I had a remain leaflet through the door which I have officially complained about.

BishopBrennansArse · 20/06/2016 19:56

Plenty look no further than sound bites or the personalities involved when it comes to politics. That's not exactly an intelligent approach...

CoolforKittyCats · 20/06/2016 19:57

Pressed too soon. Complain to the leave campaign HQ.

BishopBrennansArse · 20/06/2016 20:00

As you should. As did the people with evidence of the leave campaign doing it too. Appalling that anyone was campaigning at all last weekend.

flossietoot · 20/06/2016 20:01

Priti Patel- the same lovely women who lobbied on behalf of the tobacco industry to allow them to continue to advertise??? Just this fact alone voids her as someone to trust and listen to, never mind her behaviours as Employment Minister....
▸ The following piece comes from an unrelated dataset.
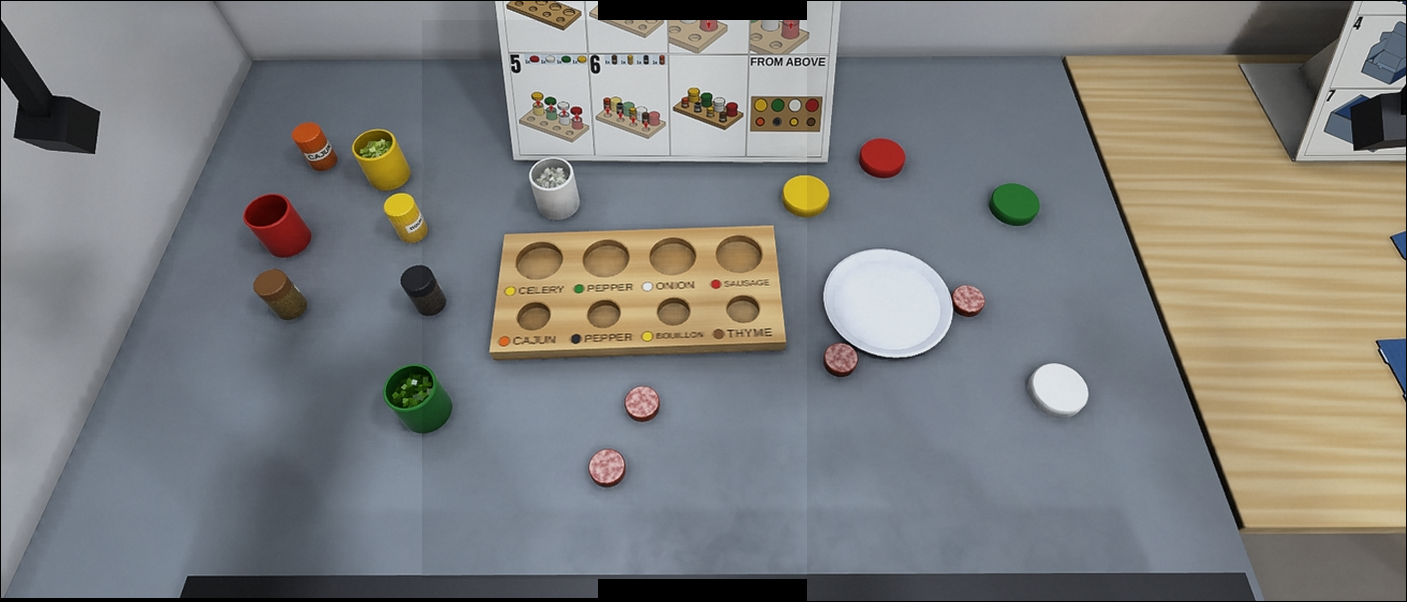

Equalitystreet · 20/06/2016 20:03

According to the Guardian the number of people who have to work on minimum wage will double over the next 20 years. This is great news for company bosses and shareholders. This is fuelled by workers from post 2004 accession countries happily wanting to work for minimum wage as it is double the minimum wage in their own countries. Work here for a year, live 10 to a house then go back with 2 years worth of pay. This drives up rents and lowers the wages that bosses will offer. The 2 speed EU is broken. A vote for remain will condemn our young people to a life on minimum wage.

Dozer · 20/06/2016 20:06

Of course fast growing economies are outside the EU - those are "developing" economies and grow faster by their nature.
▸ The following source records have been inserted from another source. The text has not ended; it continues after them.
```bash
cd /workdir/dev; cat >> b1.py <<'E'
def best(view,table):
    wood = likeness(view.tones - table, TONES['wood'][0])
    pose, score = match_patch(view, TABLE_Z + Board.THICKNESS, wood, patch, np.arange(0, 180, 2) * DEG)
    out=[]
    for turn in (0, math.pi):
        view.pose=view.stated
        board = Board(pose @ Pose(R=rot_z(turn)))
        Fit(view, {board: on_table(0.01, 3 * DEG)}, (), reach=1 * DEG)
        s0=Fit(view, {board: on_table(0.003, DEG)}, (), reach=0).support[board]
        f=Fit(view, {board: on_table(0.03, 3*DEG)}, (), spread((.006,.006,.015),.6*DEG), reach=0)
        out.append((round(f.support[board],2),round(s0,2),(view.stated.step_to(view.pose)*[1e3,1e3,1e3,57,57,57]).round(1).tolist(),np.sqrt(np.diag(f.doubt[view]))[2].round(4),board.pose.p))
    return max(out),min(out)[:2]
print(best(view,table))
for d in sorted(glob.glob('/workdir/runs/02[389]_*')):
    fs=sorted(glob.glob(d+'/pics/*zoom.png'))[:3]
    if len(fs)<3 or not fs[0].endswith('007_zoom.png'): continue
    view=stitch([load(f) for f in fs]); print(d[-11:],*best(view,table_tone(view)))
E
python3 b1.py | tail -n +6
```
The leave campaign can't state with any credibility that if we left the EU "we" (they presumably, if in government)!could spend more on things in the UK based on guesses about economic output, which would be negatively affected by the uncertainty of leaving.

Dozer · 20/06/2016 20:09

The guest poster refers to the UK being creative. UK creative and tech industries (worth over 15% of the economy currently) want to remain.

Rattitude · 20/06/2016 20:25

I am educated enough, and have the ability and intellectual curiosity to confront the information I am reading on here to other (usually more valid) sources but a lot of people don't.
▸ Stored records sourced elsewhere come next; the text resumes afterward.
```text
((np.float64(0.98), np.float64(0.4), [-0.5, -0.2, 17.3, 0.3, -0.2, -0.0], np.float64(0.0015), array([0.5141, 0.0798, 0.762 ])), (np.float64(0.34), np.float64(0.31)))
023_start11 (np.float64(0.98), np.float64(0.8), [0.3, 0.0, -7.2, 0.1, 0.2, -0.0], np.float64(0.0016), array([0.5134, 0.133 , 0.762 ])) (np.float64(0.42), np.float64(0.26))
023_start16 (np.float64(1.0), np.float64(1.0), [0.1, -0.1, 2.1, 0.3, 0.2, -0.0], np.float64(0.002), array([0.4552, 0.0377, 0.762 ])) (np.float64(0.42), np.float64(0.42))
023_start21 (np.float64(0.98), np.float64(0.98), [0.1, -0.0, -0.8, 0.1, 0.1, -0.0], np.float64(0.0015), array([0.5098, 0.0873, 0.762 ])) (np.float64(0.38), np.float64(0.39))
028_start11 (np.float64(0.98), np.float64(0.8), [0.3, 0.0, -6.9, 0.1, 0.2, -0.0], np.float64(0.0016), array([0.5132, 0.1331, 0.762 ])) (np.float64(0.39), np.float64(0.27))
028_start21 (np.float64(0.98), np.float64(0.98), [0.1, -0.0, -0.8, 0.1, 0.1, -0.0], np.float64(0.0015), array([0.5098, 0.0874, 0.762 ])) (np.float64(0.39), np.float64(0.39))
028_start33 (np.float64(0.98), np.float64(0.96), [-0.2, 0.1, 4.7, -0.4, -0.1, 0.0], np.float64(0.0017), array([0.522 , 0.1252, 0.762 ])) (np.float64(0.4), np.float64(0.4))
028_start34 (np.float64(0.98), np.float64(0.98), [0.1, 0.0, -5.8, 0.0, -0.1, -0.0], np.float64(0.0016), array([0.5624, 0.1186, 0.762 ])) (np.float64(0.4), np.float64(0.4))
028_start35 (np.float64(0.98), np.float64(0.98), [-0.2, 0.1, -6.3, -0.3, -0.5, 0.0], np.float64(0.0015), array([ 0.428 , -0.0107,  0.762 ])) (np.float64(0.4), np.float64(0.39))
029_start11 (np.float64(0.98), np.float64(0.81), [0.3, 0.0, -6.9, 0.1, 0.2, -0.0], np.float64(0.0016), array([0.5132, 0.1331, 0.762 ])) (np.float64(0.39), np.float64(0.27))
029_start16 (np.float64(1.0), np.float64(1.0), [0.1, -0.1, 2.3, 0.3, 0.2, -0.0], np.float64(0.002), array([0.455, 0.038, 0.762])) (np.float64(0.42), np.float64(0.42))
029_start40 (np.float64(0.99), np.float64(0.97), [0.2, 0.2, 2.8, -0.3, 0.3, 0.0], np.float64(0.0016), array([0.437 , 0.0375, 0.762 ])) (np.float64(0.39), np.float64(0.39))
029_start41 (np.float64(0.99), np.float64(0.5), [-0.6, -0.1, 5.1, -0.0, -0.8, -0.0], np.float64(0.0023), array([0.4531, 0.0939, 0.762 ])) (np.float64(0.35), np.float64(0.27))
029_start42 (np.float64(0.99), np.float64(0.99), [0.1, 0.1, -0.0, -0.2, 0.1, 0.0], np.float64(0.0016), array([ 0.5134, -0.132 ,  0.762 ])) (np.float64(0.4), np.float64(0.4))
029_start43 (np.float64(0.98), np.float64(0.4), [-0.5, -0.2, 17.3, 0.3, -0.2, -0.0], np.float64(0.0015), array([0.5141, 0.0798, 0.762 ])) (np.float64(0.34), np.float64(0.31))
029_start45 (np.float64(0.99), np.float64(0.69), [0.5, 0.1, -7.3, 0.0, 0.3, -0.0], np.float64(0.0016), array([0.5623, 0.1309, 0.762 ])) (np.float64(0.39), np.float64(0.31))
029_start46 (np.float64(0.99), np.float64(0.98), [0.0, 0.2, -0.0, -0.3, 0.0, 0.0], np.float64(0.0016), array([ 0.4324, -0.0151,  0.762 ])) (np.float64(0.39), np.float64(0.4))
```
Kitty, I stand by my statement and I refuse to admit that it is condescending, rude or sneery.

I have not commented on anybody's intelligence.

I have the tools (access to the internet, money to buy newspapers and magazine, ability to read press in a non-English language) and the time to inform myself.

At the risk of repeating myself, a lot of people do not have access to these tools nor the time, so may simply rely on snippets of 'information' on threads or campaign slogans and take these for granted, which I find sad and even scary considering the paucity of facts on Mumsnet threads.

LineyReborn · 20/06/2016 20:44

I would like Priti Patel to give her views on child labour and exploitation in these 'fastest growing economies'.

twofingerstoGideon · 20/06/2016 20:46

I'm another one who's amazed at the number of people saying Patel's post is 'excellent', when all it does is repeat the same old guff that Brexiters have spouted for months now, particularly in relation to the NHS, which is being deliberately under-funded for ideological reasons.

I was delighted to hear Mishal Husain take Patel to task on the Today Show last week. The Brexiters have made so many ridiculous spending promises and Patel should not have needed reminding that as a campaign group, they have no actual authority to promise anything.

The thing that worries me most about Brexit is that the people who want to leave do not share common ground. Instead, each seems to have his or her own fantasy about what a post-Brexit Utopia will look like. Basically they are voting for the unknown.

I would not accuse all Brexiters of being racist, but I'm fairly sure most racists support Brexit. I do not wish to stand shoulder to shoulder with these people, or the various opportunist politicians who shamelessly change their minds about important issues (eg. Boris making a case for Turkey joining the EU before scaremongering about... the Turks joining the EU).

I would also echo previous posters who are shocked at the way Jo Cox's name has been used here by Priti Patel.

Brokenbiscuit · 20/06/2016 21:04

I'd like to know what Priti Patel thinks of Nigel Farage's racist poster campaign.